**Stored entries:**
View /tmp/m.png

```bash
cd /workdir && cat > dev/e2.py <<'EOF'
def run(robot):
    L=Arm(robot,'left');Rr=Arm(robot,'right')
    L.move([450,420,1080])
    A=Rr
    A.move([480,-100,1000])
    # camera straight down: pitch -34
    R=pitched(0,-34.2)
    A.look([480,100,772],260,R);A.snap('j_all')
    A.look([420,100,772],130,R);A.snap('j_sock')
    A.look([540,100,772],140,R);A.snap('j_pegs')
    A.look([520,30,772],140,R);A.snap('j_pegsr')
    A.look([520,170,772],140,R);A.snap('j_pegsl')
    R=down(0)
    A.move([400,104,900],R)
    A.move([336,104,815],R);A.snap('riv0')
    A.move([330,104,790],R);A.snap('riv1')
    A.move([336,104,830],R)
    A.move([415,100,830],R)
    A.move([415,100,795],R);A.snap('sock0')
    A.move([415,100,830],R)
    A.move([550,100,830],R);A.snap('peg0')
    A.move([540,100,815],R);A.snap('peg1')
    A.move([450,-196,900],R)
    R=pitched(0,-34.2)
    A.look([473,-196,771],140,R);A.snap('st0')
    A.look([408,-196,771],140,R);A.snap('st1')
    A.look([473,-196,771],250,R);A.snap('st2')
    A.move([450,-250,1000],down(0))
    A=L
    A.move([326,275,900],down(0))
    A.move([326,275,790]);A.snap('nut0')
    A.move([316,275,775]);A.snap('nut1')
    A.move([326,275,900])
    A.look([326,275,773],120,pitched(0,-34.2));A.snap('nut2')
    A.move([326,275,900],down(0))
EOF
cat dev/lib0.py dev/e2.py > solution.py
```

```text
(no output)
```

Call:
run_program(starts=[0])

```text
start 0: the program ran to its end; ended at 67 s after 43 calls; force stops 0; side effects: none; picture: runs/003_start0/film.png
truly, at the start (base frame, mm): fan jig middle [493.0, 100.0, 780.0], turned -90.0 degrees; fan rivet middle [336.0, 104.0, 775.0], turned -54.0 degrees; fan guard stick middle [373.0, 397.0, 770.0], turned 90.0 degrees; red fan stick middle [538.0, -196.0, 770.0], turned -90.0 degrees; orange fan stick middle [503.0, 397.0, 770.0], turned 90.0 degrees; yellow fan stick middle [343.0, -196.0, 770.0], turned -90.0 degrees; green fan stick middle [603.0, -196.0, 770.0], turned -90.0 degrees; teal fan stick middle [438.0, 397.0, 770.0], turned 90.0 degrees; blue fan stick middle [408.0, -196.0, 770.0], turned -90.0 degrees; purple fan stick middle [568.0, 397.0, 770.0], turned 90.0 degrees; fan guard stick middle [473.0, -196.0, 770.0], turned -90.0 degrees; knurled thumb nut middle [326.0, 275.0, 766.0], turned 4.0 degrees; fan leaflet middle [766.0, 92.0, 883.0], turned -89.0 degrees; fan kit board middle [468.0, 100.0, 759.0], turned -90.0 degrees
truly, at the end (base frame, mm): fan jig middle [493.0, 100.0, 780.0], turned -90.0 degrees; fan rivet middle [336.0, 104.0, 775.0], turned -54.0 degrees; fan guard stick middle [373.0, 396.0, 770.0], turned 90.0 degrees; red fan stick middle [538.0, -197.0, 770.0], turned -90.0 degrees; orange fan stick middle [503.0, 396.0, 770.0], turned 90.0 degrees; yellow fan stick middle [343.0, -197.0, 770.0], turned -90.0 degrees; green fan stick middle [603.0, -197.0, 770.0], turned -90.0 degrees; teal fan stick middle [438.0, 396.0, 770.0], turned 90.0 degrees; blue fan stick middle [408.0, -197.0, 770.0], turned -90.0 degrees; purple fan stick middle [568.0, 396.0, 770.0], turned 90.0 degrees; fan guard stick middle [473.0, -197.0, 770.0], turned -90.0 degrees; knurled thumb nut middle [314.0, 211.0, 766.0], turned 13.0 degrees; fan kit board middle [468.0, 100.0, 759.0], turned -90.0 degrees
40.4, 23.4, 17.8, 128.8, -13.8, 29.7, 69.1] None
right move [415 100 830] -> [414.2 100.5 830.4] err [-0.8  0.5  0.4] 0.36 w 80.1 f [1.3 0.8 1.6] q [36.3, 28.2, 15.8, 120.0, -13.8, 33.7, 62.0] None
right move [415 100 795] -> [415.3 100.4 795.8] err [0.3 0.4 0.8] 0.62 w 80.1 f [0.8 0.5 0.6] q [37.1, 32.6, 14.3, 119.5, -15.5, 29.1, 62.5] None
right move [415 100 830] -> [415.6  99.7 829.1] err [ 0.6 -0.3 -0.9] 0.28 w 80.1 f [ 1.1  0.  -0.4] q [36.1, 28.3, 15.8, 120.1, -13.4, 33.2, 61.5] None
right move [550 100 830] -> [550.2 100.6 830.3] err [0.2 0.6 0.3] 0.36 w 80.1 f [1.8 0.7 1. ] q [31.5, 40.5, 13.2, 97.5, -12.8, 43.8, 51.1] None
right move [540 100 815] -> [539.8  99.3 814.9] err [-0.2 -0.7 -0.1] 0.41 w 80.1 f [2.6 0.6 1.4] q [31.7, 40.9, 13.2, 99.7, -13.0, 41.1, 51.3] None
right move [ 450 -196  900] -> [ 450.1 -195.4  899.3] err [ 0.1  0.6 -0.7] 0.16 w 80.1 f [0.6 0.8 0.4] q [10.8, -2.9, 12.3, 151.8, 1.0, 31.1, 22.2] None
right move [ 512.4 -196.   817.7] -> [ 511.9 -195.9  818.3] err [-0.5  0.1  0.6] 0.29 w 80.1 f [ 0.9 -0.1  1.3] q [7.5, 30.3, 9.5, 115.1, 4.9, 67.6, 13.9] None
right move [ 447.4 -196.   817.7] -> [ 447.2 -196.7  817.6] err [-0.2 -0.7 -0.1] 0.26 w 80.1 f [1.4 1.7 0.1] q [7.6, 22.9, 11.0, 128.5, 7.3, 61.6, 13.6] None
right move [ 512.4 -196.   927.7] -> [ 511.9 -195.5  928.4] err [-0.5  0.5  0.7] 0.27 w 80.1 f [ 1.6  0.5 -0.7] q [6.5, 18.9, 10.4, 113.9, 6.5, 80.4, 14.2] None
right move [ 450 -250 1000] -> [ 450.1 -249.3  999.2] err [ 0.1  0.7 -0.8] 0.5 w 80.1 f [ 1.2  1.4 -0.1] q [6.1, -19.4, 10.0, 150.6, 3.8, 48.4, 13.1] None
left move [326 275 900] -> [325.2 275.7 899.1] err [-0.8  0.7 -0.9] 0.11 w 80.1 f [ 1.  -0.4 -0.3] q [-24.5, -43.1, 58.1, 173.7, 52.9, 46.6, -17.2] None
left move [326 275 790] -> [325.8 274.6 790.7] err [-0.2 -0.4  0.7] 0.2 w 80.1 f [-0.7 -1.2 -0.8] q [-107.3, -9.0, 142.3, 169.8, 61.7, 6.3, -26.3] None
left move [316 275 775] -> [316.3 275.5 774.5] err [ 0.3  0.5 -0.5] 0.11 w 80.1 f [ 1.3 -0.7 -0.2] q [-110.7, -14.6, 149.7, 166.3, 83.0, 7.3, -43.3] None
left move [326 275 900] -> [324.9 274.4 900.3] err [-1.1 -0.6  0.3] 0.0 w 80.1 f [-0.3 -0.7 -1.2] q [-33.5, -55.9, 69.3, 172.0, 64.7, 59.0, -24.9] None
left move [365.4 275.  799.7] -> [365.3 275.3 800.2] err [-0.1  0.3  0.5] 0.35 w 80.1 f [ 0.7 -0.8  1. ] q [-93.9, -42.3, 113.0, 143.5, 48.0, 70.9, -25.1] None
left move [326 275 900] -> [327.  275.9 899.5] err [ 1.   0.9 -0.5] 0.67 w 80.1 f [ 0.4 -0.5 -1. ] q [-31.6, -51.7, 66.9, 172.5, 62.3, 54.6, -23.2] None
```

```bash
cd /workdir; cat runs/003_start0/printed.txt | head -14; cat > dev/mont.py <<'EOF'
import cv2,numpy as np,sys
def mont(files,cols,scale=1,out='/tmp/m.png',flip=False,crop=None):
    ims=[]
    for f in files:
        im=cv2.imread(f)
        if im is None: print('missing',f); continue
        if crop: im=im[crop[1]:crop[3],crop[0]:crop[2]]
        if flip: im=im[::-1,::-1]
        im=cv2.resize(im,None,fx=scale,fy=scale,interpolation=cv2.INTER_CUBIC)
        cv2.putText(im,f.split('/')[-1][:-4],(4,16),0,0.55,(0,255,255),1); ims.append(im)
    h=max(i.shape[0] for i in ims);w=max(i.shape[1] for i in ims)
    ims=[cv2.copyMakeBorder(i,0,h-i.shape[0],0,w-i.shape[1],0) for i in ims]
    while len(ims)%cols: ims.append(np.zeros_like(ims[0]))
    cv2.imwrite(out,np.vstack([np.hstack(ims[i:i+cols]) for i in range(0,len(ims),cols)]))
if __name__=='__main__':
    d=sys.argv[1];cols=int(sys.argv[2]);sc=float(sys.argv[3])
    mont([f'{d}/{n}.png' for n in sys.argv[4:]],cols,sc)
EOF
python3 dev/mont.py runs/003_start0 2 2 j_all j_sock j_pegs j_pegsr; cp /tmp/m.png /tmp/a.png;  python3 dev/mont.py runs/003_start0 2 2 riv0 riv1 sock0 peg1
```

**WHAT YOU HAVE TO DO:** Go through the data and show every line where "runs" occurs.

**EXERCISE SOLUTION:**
start 0: the program ran to its end; ended at 67 s after 43 calls; force stops 0; side effects: none; picture: runs/003_start0/film.png
cd /workdir; cat runs/003_start0/printed.txt | head -14; cat > dev/mont.py <<'EOF'
python3 dev/mont.py runs/003_start0 2 2 j_all j_sock j_pegs j_pegsr; cp /tmp/m.png /tmp/a.png;  python3 dev/mont.py runs/003_start0 2 2 riv0 riv1 sock0 peg1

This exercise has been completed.